Clinical Operations Manager
PSI CRO · United States · 1 wk ago
RemoteRemoteManagementFull-time
Job Description
PSI is seeking an experienced and people-focused Clinical Operations Manager to join our team.
This leadership role involves:
- Line managing, coaching, mentoring, and developing Clinical Research Associates across multiple experience levels.
- Managing hiring, onboarding, performance management, and professional development activities.
- Overseeing resource allocation, workload planning, and utilization across clinical trials.
- Collaborating with Project Managers and cross-functional teams to ensure successful study delivery.
- Monitoring staff performance and supporting operational efficiency through established departmental metrics.

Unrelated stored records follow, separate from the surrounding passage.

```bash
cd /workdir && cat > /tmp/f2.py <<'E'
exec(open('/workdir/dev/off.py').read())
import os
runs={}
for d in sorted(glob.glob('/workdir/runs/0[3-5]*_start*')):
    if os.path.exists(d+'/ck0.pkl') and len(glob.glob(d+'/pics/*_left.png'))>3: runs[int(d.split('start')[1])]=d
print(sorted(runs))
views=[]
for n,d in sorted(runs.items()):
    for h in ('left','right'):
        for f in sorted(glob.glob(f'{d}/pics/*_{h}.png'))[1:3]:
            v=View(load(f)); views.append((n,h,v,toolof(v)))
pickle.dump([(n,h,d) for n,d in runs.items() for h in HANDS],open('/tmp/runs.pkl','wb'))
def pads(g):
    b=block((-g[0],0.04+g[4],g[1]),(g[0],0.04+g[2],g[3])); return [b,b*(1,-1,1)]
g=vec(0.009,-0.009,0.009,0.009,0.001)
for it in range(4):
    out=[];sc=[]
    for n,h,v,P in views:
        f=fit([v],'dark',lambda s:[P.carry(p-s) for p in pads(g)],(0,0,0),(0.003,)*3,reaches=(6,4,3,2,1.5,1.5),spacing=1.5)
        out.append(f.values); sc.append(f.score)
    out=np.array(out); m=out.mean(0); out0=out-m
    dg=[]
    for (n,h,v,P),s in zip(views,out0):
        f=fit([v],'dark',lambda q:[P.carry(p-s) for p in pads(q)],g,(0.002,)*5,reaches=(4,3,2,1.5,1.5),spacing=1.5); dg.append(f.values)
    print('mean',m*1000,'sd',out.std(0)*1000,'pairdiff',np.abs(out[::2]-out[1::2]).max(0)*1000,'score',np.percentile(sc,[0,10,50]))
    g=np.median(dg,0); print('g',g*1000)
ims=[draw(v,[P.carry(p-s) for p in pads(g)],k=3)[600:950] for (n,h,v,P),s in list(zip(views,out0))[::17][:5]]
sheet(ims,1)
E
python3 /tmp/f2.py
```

- Implementing departmental quality controls and contributing to the development and continuous improvement of quality systems and processes.
- Preparing for and participating in internal audits, sponsor audits, and regulatory inspections.
- Supporting trial execution by resolving operational challenges and facilitating communication between project teams and investigational sites.
- Participating in feasibility assessments for new and ongoing studies.
- Supporting business development activities, including client meetings, networking events, and operational discussions, as needed.
Qualifications
- An MD, PharmD, or a university degree in Life Sciences, or an equivalent combination of education, training, and experience.
- A minimum of 5 years of clinical research industry experience, including demonstrated team management or people leadership experience.
- Previous experience working independently as an onsite Clinical Research Associate (CRA) is required.
- Previous experience managing or mentoring clinical research professionals in a CRO, sponsor, or related clinical research environment.
- Strong leadership, coaching, and employee development skills.
- Experience with resource planning, workload management, and performance management.
- Working knowledge of ICH-GCP, applicable regulatory requirements, and clinical trial operations.
- Experience supporting audits, inspections, and quality initiatives is preferred.
- Excellent communication, organizational, and problem-solving skills.
- Proficiency with Microsoft Office applications and clinical research systems.
- Advanced English proficiency (written and spoken).
- Strong interpersonal skills with the ability to build trust, foster collaboration, and develop high-performing teams.